Pension assets remained unchanged during the second quarter of 2013, as a spike in interest rates in June negated advances in April and May, finds an RBC Investor & Treasury Services survey.
Further, defined benefit (DB) pensions returned 0% for the quarter ending June 30, 2013, keeping year-to-date results at 4.5%.
“Market volatility returned in June following the Fed’s statements regarding its commitment to quantitative easing,” says Scott MacDonald, head, Pension Segment Development for RBC Investor & Treasury Services. “While all DB plans benefit from rising long term bond yields as pension liabilities are reduced, those with risk mitigating liability driven investment strategies were the hardest hit during the quarter.”
Bonds had their largest three month decline since 1994, losing 2.5%.
“Weakness was across the market, but longer duration bonds were the most affected, as the DEX Long Term Index declined 4.6% in the quarter and DEX Real Return Bonds are down 11% year-to-date,” explains MacDonald.

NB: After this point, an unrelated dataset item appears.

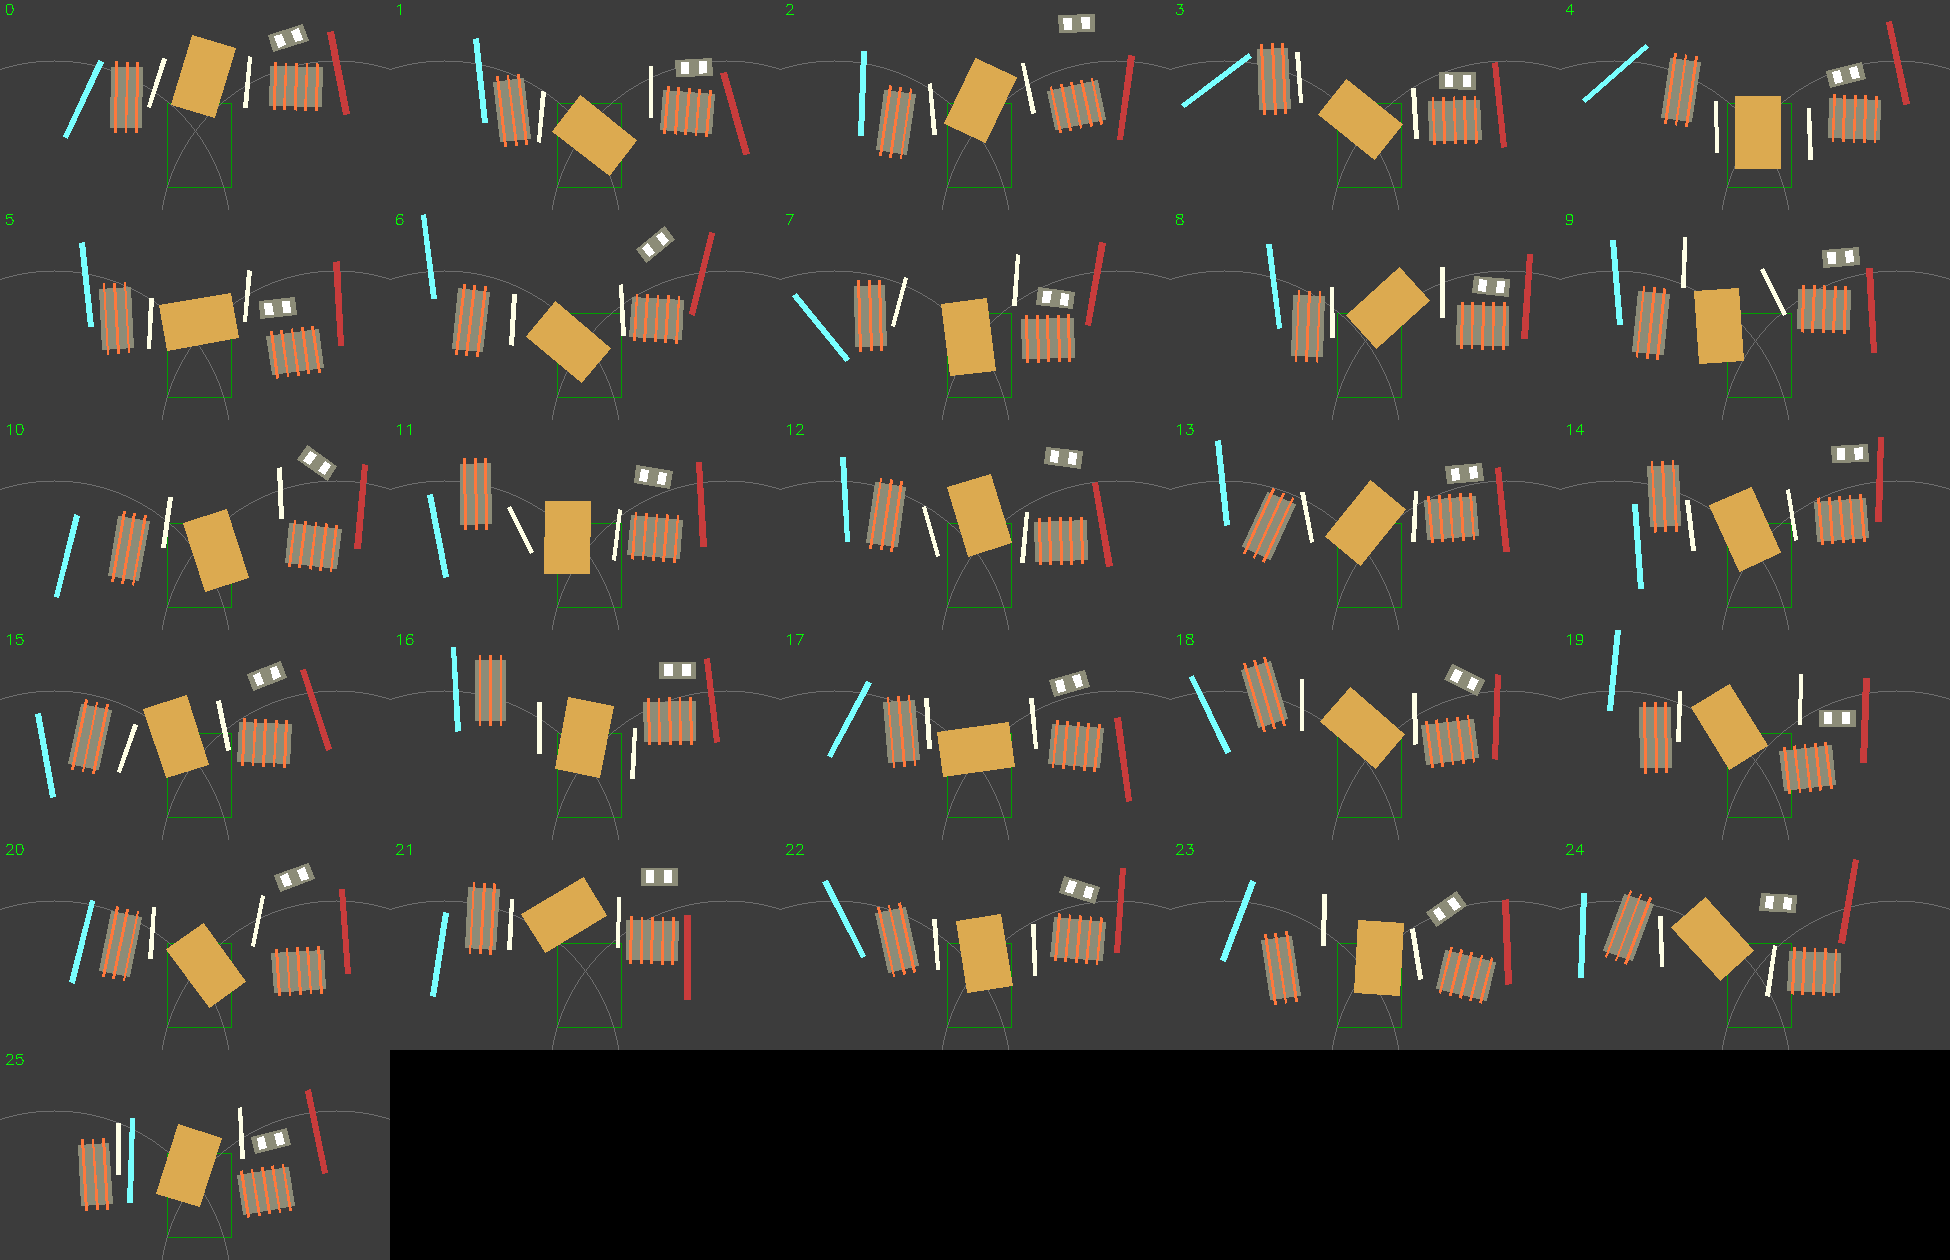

Canadian equities also lost ground within pension plans, declining 1.2% compared to the S&P/TSX Composite, which was down 4.1% in the quarter.
“The decline in the materials sector and mining stocks in particular continued to be the key factor affecting performance this quarter,” he says. “Looking at the year-to-date figures, most pensions stayed in positive territory despite the market’s loss by remaining underexposed to the sector and have subsequently outperformed the index by 4.2%.”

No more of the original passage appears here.